Modeling Autogenous Pressurization and Draining of a Cryogenic Storage Tank in Normal Gravity

Abstract

A two-phase CFD model for autogenous pressurization and draining of a cryogenic storage tank is presented using both the Sharp Interface and Volume-Of-Fluid (VOF) approaches for capturing the front and the associated interfacial heat, mass and momentum transfer between the liquid and vapor regions. Both models are validated against data provided by the Cryogenic Propellant Storage and Transfer (CPST) Engineering Development Unit (EDU) experiment1. The results of the autogenous pressurization are presented first, focusing on the phase change and turbulence effects on the tank pressure and temperature predictions.
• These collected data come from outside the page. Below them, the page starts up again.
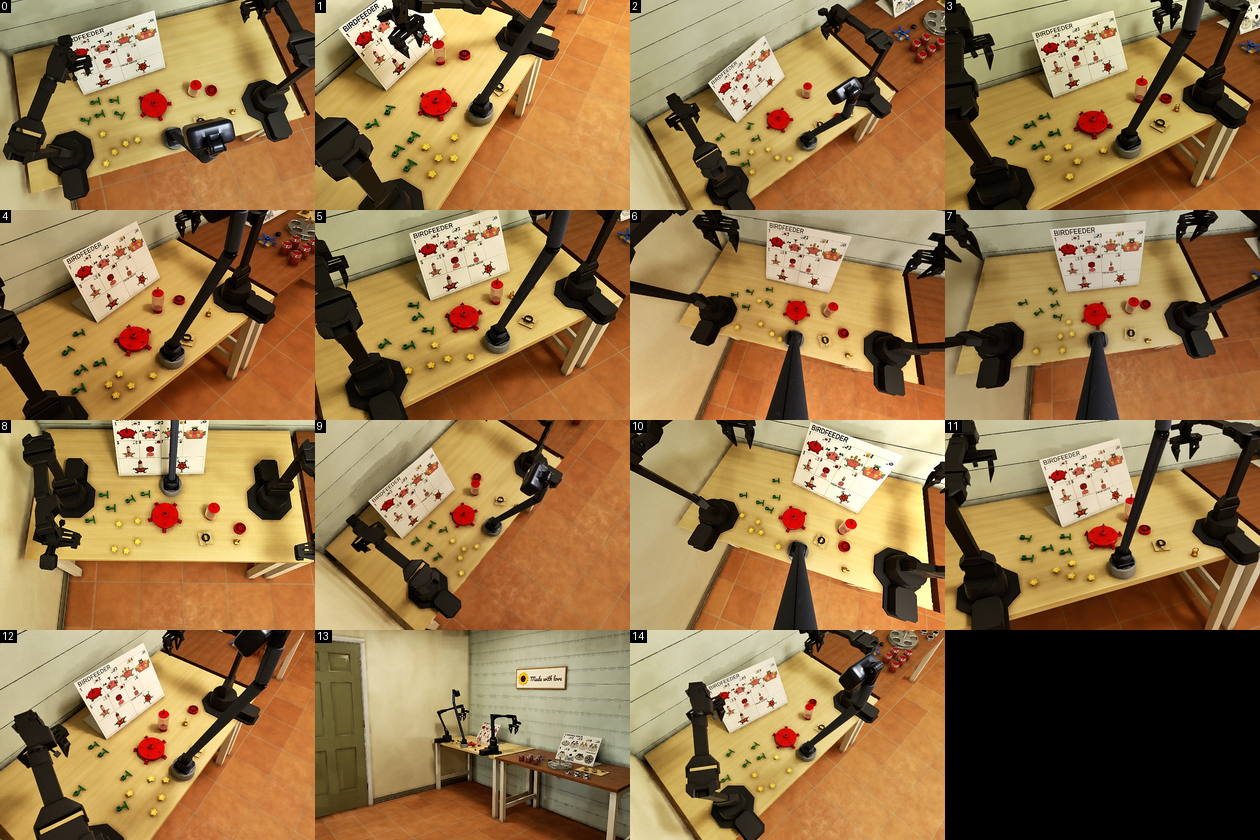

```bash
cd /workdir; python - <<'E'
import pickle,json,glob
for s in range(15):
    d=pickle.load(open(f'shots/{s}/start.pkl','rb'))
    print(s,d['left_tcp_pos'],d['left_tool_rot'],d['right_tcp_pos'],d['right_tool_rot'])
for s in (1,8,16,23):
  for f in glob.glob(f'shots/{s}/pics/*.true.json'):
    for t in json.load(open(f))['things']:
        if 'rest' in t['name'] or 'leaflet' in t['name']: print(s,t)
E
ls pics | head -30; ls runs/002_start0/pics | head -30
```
Both the Sharp Interface (SI-CFD) and VOF (VOF-CFD) multiphase models predict tank pressure during pressurization within 3% of the measured values. The sensitivity of key physical and numerical parameters of the problem are tested using the Sharp Interface model. Effects of the accommodation coefficient (AC), the computational grid structure, and turbulence are studied. The second part of this paper is devoted to validating the SI-VOF model, with an enhanced capability of moving the liquid-vapor interface, against the draining segment of the EDU experiment. The VOF-CFD model was also used to simulate tank draining and its results were compared with the results of the Sharp Interface model with the moving interface. Both models predict tank pressure during draining within 3.5% of the measured values. Pressure decrease rate is underpredicted by both models during the first 100 seconds of draining but matches the experimental rate for the rest of the simulation.